If you have to use the FOB condition to be sold

Precautions

1. The time for buyers to send ships to Hong Kong to load the goods clearly in the contract, so as not to prepare the seller's goods.
2. Increase the proportion of deposits and reduce the probability of customer anti -water.When the freight is not available, we must keep the bottom line in the payment method. I would rather make less or do not do business, and we must not risk at a loss.
3. In the trade contract, both parties to buy and seller agreed to be a good cargo company, not necessarily limited to a certain one. If the carrier and bill of lading are not filed in China, they must be careful.(The recorded bill of lading and carrier needs to pay the deposit, which makes the bill of lading relatively safe.) If the buyer must be paranoid, the seller must consider the risk.You can accept well -known shipping companies and insist on using the shipping company bill of lading to avoid using the designated overseas freight forwarding and its bill of lading.At the same time, the owner of the cargo should ask my country's freight forwarding to issue a guarantee letter when proceeding to the port of transportation and transportation of foreign freight forwarding, and promises that the goods arranged for transportation by designated overseas freight forwarding must be released by the bank under the credit certificate after achieving the destination port. The liability for compensation without single goods. Only in this way, once there is no single -handed goods, can there be a basis for claims.
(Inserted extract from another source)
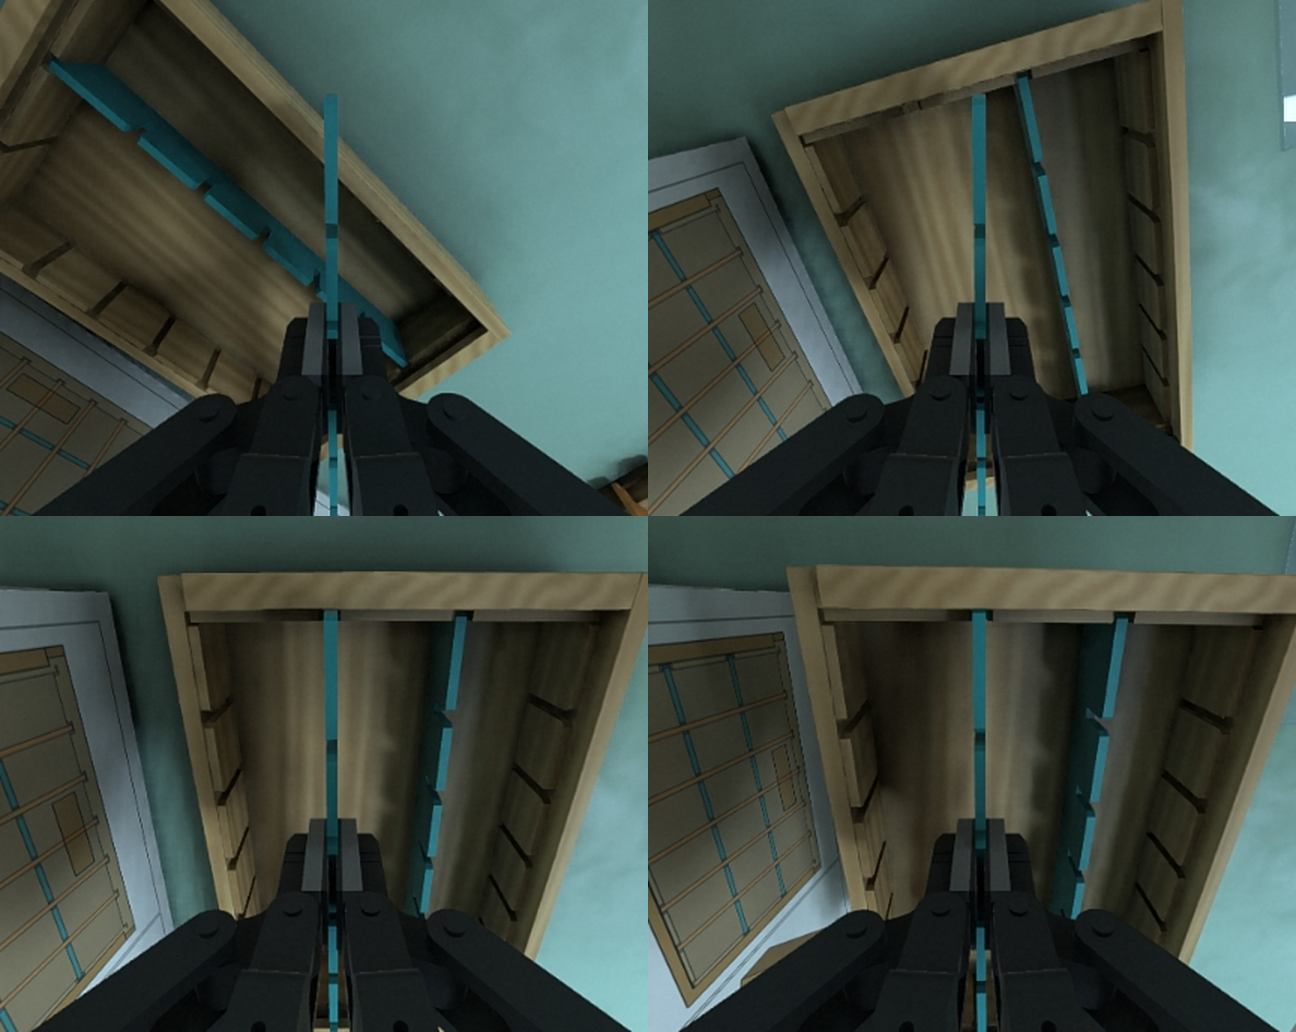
4. In the case of FOB exports, in the contract, the shipper must be clearly entrusted to the freight forwarding or no ship carrier to book the cabin.It is unified.The name of the shipper (seller) must be filled in in the SHIPPER column in the bill of lading.The shipper has the power of entrusting the bicycle and the control of the goods.If the buyer's credit is good, and there is a request to be resold on the road, it is also possible to use the buyer as a consignor.If you do n’t know the buyer ’s letter, it’ s better to use the seller as a consignor.

5. It is also desirable to use the instructions of the consignee to use the permit.

6. Investment in trust, hedge risk.Before investing, learn about their unsuccessful countries and regions and blacklist customers. They know more cases of being rejected by CITIC and avoid worse.

What should I do if there is no single placement, what should the seller do?
The suggestions given on the Internet include finding an embassy, ​​to fight international lawsuits, a variety of blacklists, and finding a accounting company, not to mention whether the customer is professional fraud, will there be several companies in the three caves of rabbits, do you have a underworld background?Whether the threat cares about whether to follow up with Zhang Luo, Zhang Luo will inevitably hurt the people and hurt the people. The next business does not need to do it.
Property rights are the most important things in foreign trade. Don't bargain all day long and fall into the trap set by others.Still, remedy afterwards is better to prevent it.